Это было не совсем так. Бродя вокруг замка, маленькие люди звали. Да и слова, которые они произносили, напоминали имена. Правда, если кто из замка и отзывался им, маленькие люди принимались гнать: не тот! Никто не мог отгадать, кого они зовут. А вот знал ли об этом сам князь Блаи? Не мог не знать: его басни, его и бастарды. Какие басни? Туманные, темные. Ни одной даме он не оказывал, однако, такого внимания, какое оказывал цветам.
Никто не любит вспоминать о том, что было дальше. Как все же, спрашивая сеньора о другом замке, пустили в ход клещи и все такое, а другого замка не нашли. Он затаился. Как поймали в роще маленькую женщину, которая не знала, как сидят, потому что не пила воды и не могла мочиться. Не могла никого родить. Но по дороге в Каркасон она умерла. Ее тело высохло, но не потеряло ароматов, как не теряет их фиалка, заложенная в книгу. Никто не любит рассказывать о том, как умер князь Блаи, как умер сеньор. Никому не весело! Пеире сложил об этом плач, но и его, этот плач, никто не любит. А знатоки и ценители темного стиля скажут еще, что этот плач слишком уж простая песня.
XVIКнязь Блаи сокрушался, что и фиалки уже отцвели. Эти цветы своим ароматом привлекали его как никакие.
– Пеире мог бы возродить их искусством песни, – сказал Пистолетик, вспомнив, что такое уже случалось.
– Это басни, басни, – задумчиво пробормотал Пеире. Какие-то другие рифмы, не те, не нужные, резвились и расталкивали уже подошедших, начавших было выстраиваться и вести Пеире к желанному поражению.
– Искусство песни от Бога, – сказал Пистолетик.
– Потрудись повторить это, – князь Блаи расхохотался, – трижды.
– Ты трижды солжешь, так как оно от любви, – сказал Пеире.

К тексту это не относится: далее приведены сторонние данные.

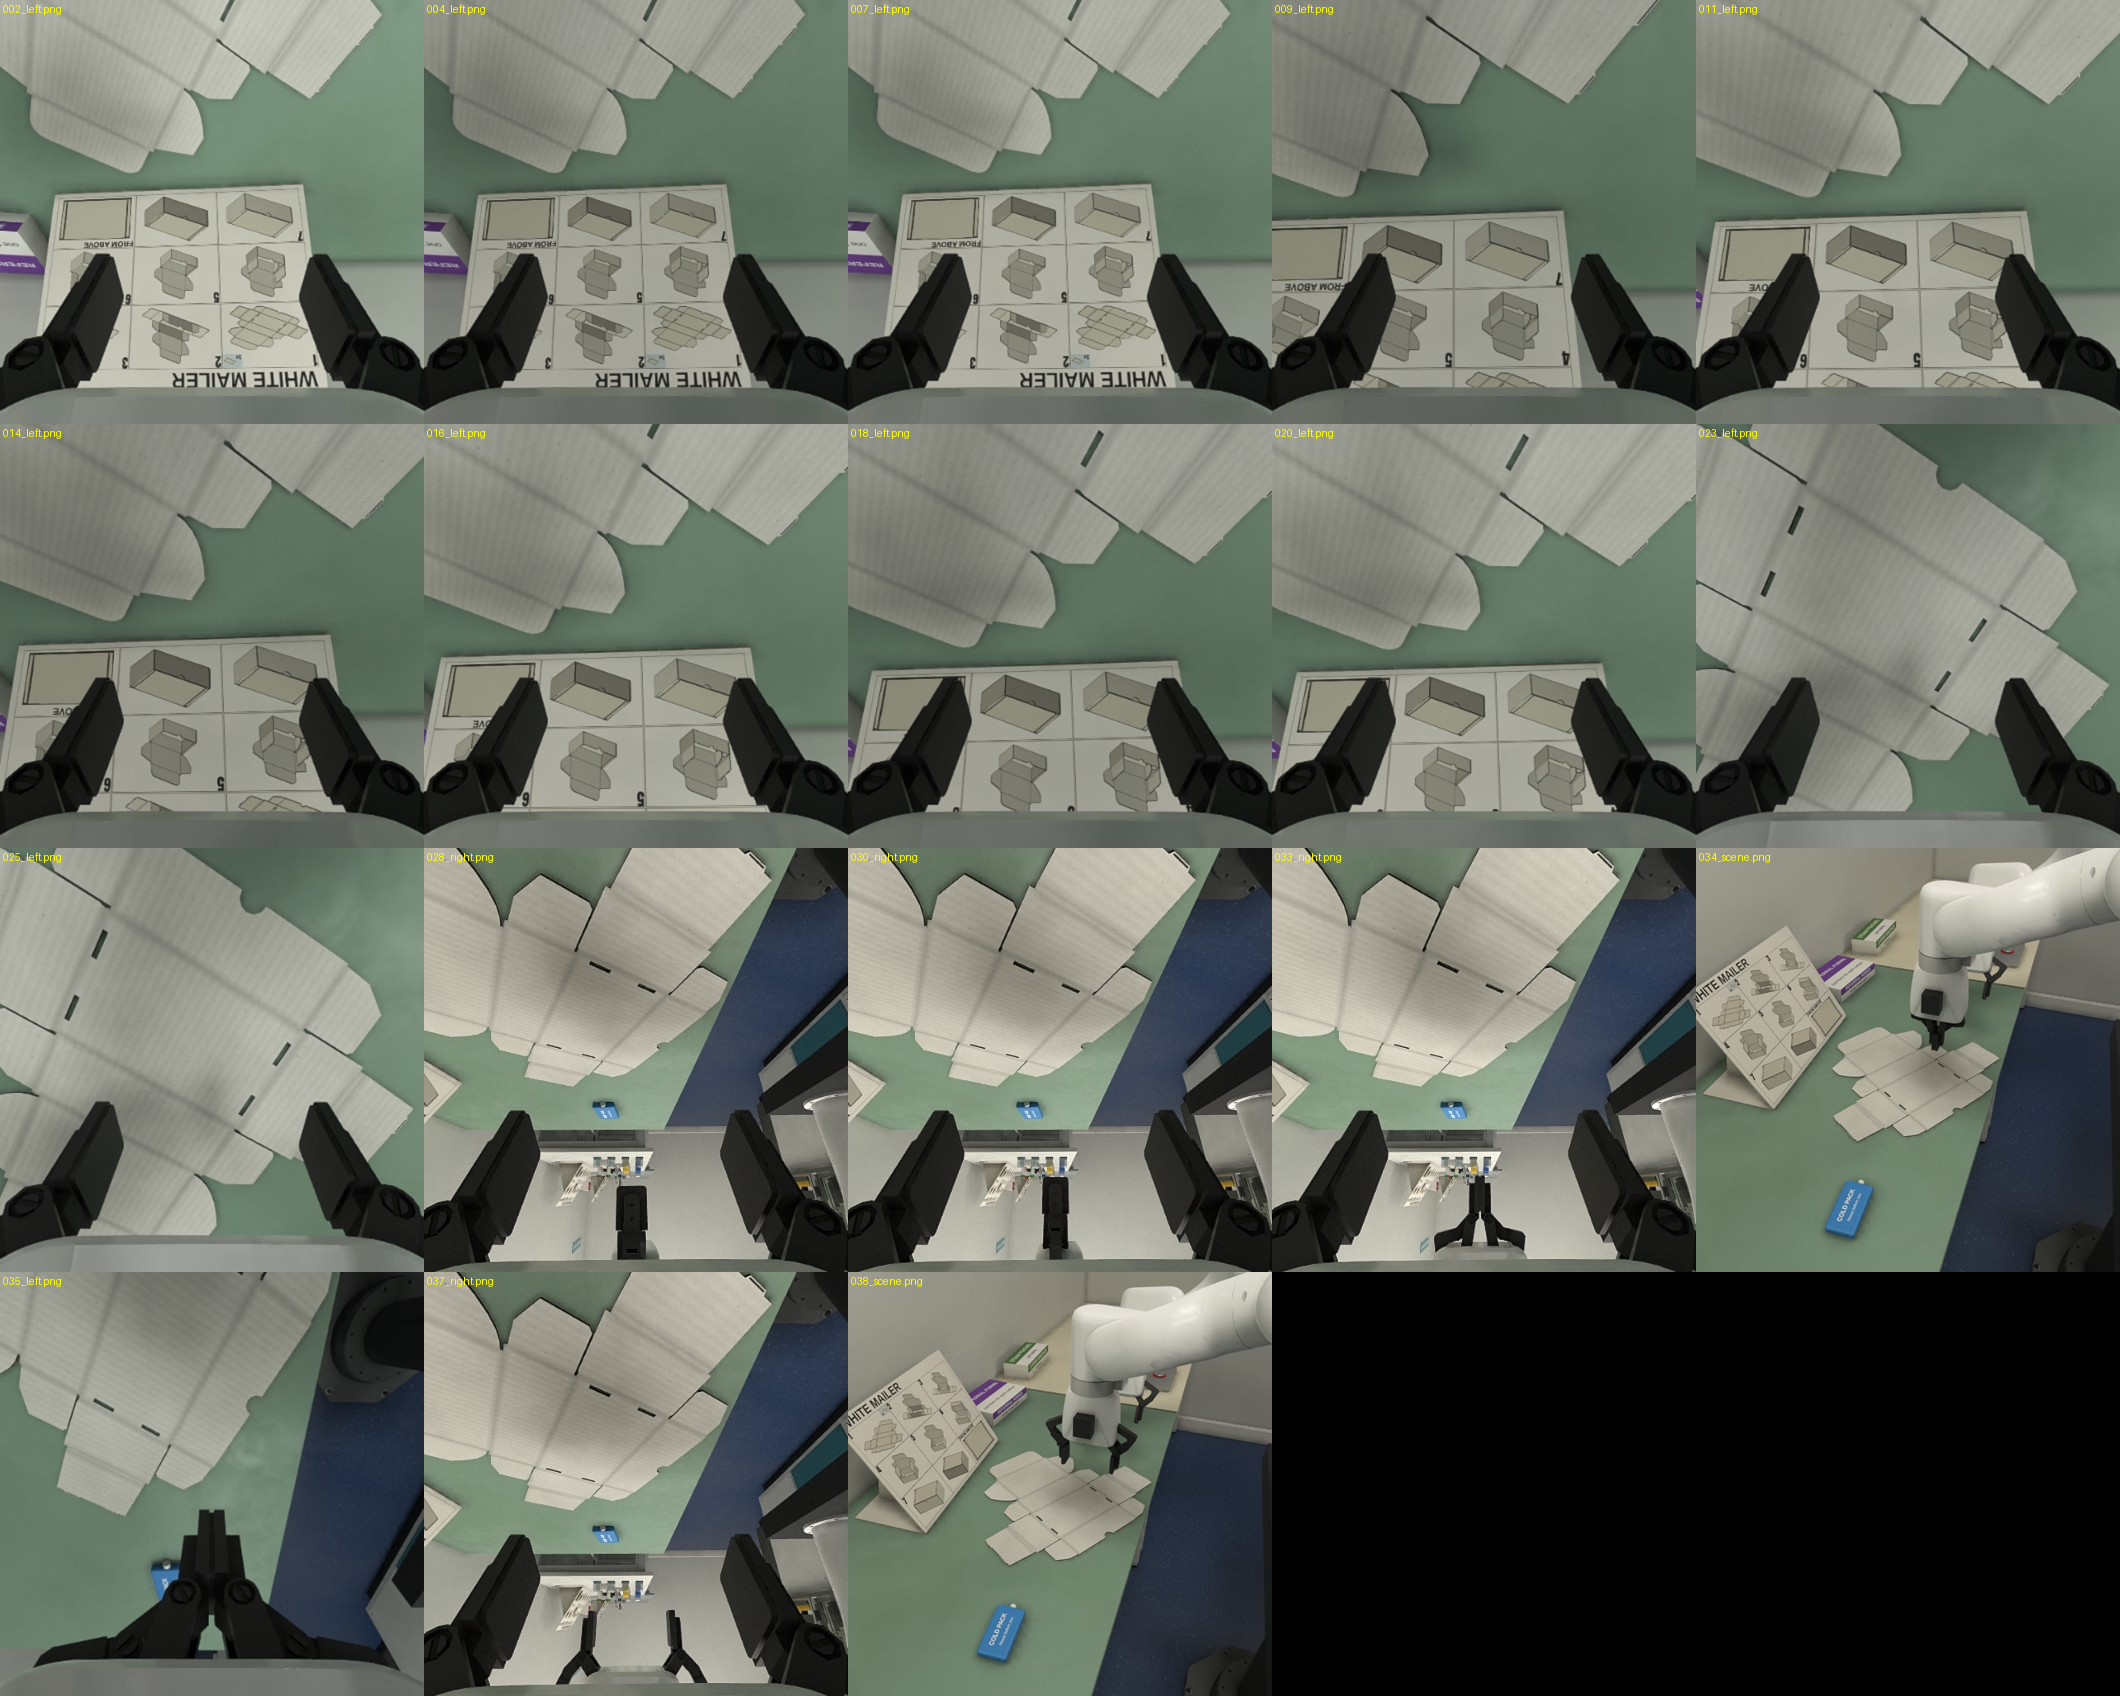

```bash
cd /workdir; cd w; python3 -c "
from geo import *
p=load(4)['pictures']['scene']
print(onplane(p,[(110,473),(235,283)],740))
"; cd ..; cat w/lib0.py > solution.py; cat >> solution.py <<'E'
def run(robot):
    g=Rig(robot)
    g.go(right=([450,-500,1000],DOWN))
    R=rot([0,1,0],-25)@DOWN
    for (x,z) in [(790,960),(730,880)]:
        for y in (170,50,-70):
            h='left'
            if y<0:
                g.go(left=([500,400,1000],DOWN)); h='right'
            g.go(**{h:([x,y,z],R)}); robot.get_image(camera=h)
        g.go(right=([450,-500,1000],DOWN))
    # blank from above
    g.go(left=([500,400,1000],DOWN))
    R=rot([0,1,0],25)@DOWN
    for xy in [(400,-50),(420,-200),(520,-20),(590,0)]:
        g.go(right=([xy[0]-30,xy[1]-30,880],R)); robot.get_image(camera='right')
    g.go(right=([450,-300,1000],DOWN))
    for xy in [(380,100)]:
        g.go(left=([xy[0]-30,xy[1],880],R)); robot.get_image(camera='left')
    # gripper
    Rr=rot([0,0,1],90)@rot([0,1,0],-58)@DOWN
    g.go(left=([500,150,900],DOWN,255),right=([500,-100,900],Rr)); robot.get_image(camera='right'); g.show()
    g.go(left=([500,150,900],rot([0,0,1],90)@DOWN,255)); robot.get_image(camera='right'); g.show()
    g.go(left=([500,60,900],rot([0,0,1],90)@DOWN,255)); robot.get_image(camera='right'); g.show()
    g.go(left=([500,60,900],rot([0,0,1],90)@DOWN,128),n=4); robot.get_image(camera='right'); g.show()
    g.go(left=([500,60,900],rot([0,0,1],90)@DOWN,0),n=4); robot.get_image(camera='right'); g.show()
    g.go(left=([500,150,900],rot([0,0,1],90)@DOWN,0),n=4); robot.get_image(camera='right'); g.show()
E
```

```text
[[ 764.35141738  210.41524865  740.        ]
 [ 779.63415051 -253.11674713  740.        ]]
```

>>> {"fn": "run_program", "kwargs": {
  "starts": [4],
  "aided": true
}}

– Любовь от Бога, – сказал Пистолетик.
– Угу, – сказал князь Блаи.
Пеире оглядел немую поляну, над которой какая-то мерзкая пересмешница испускала подобие соловьиной трели. Другие чирикали. Пистолетик снова заметил гусеницу на листе и сказал, что она проедает крест. Пеире сказал:
– Угу.
Пеире стал расстегивать гульфик.
В последний год жизни Элеоноры в моду вошли гульфики до колен. И чтобы такой не казался пустым, на дно его укладывался апельсин, который, как-то это вошло в обычай, подносили избранной даме. Многие старые дамы сетовали на оскудение нежной науки. Другие пошли дальше и заявили, что грубым должен быть сочтен так же обычай дарить застежку от колета и перстенек. Но вот, умирая, Элеонора благословила апельсин, и обычай дарить его, достав из гульфика, продержался до окончания столетней войны, хотя многое в науке вежества уже было предано забвению, высохло и пошло трескаться, оставляя печальные следы в книжонках, популярных у городской черни.
Дамы Арембор, Летиза и Периньона пойдут на лужайку плести венки из первых цветов. Не зная грамоты, они все же сумеют составить письмо из горицветов, ослиного копыта, львиных зубчиков, головок мавра (таких красненьких), барашков, пирожков, замочков святого Тула и других грубых цветов. Письмо-гирлянда пойдет к адресату, и вот Мало Меда получит венок и найдет в нем листочек с красиво проеденным гусеницей крестиком. Где ему будет знать, что нижняя часть крестика выщипана красивыми пальчиками дамы Летизы.